Project 3 The perinatal thymus plays a unique role in promoting central tolerance. Central tolerance results from negative selection of autoreactive conventional T cells (Tconv) and differentiation of regulatory T cells (Treg). Notably, Tregs selected during the perinatal period are more autoreactive and are uniquely required for life- long protection against autoimmunity. Perinatal Tconv cells are also more autoreactive and have unique molecular and functional properties compared with their juvenile/adult counterparts. Both negative selection and Treg induction occur when thymocytes encounter auto-antigens presented by medullary thymic epithelial cells (mTECs) or hematopoietic antigen presenting cells (HAPCs), including dendritic cells (DCs). TECs and thymic HAPCs undergo profound changes during the perinatal to juvenile transition. The rationale for RP3 is that thymic HAPCs are distinct in cellular composition and molecular profiles in the perinatal period, when thymic selection is critical for differentiation of the first wave of Tconv cells and establishment of self-tolerance. We will test the hypothesis that unique properties of mTECs and HAPCs in the perinatal period create an altered environment for central tolerance induction and are responsible for selection of Tconv and Treg cells with increased self-reactivity and age-specific functional properties.
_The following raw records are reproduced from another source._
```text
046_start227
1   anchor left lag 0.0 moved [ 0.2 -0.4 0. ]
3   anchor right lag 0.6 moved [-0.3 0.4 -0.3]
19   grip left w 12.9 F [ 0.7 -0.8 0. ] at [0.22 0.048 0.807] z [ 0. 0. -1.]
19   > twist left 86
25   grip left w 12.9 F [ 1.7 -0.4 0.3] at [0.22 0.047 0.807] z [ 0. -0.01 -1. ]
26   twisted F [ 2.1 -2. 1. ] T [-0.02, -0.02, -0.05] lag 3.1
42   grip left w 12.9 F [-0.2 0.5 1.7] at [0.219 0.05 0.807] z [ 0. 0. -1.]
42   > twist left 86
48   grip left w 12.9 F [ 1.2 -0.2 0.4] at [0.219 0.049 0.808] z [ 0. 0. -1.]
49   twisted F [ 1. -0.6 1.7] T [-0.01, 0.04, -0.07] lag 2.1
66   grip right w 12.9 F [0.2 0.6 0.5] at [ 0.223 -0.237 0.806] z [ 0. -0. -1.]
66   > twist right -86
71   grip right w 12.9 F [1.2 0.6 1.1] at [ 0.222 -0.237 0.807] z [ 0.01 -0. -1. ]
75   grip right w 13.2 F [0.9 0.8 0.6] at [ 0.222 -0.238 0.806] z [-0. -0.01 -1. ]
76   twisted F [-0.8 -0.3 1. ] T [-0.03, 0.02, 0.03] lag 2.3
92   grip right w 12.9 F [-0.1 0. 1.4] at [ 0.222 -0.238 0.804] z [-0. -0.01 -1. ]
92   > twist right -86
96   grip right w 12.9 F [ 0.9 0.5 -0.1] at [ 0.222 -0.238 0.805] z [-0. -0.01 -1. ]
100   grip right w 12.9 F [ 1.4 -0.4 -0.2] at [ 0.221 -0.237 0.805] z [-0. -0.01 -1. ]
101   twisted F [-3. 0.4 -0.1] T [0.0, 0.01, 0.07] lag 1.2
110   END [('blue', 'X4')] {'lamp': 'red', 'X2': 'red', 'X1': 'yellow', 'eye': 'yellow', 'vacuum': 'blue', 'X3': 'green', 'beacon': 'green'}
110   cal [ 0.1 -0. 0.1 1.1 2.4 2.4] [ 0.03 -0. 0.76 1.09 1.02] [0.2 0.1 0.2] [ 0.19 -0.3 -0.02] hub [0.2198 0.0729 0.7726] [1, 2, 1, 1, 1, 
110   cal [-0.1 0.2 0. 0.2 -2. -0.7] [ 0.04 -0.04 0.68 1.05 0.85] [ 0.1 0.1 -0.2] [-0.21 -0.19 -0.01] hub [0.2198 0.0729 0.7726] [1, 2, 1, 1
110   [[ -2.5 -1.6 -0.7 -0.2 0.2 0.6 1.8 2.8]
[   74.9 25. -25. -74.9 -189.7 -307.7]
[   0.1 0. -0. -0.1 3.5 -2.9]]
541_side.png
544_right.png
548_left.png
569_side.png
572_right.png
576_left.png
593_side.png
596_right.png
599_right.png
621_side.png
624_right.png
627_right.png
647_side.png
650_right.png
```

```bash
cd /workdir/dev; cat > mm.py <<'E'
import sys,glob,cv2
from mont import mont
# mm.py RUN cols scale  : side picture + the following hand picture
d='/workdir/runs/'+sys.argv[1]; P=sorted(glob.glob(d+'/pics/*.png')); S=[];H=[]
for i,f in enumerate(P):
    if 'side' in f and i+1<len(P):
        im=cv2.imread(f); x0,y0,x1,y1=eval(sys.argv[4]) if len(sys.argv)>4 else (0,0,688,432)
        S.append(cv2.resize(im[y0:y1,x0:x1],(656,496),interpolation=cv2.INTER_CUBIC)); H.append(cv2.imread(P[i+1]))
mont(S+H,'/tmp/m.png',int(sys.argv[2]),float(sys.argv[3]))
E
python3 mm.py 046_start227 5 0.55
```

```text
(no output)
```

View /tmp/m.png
In Aim 1, we will use single cell transcriptional profiling (scRNA-seq) and multiplex imaging to identify the cellular, transcriptional, and organizational changes that occur in mouse and human HAPCs over the perinatal to juvenile transition which could impact central tolerance.
In Aim 2, we will use phenotypic analyses, transcriptional profiling, genetic models, and functional assays to identify the APCs responsible for selecting tissue-protective Treg in the perinatal period. We will also determine whether CCR7-mediated cross-talk with TECs alters the DC compartment in perinatal mice, with downstream consequences for Treg selection.
In Aim 3, we will determine if negative selection is impaired in perinates in response to antigens across a range of affinities. Live-cell 2- photon microscopy will be used to determine if distinct APCs induce negative selection in the perinatal period. RP3 has multiple points of intersection with all Projects and Cores. We will use scRNA-seq to identify altered molecular signatures of HAPCs in mice and humans (with Cores B and C) during the perinatal to juvenile transition that could impact central tolerance. Parallel data from RP1 and RP2 will provide a comprehensive map of changes in TECs and thymic stromal cells over the perinatal to juvenile transtition that could to alter central tolerance. We will also collaborate with the Manley lab (RP2) for MiCasa analysis to reveal organizational changes in the thymic environment during the perinatal to juvenile transition. Results generated in RP3 are integral to achieving the overall Program goals of elucidating mechanisms by which thymic stromal properties alter Treg and Tconv cell differentiation and selection in the perinatal period, with implications for devising rational therapeutic strategies to safely enhance T cell output.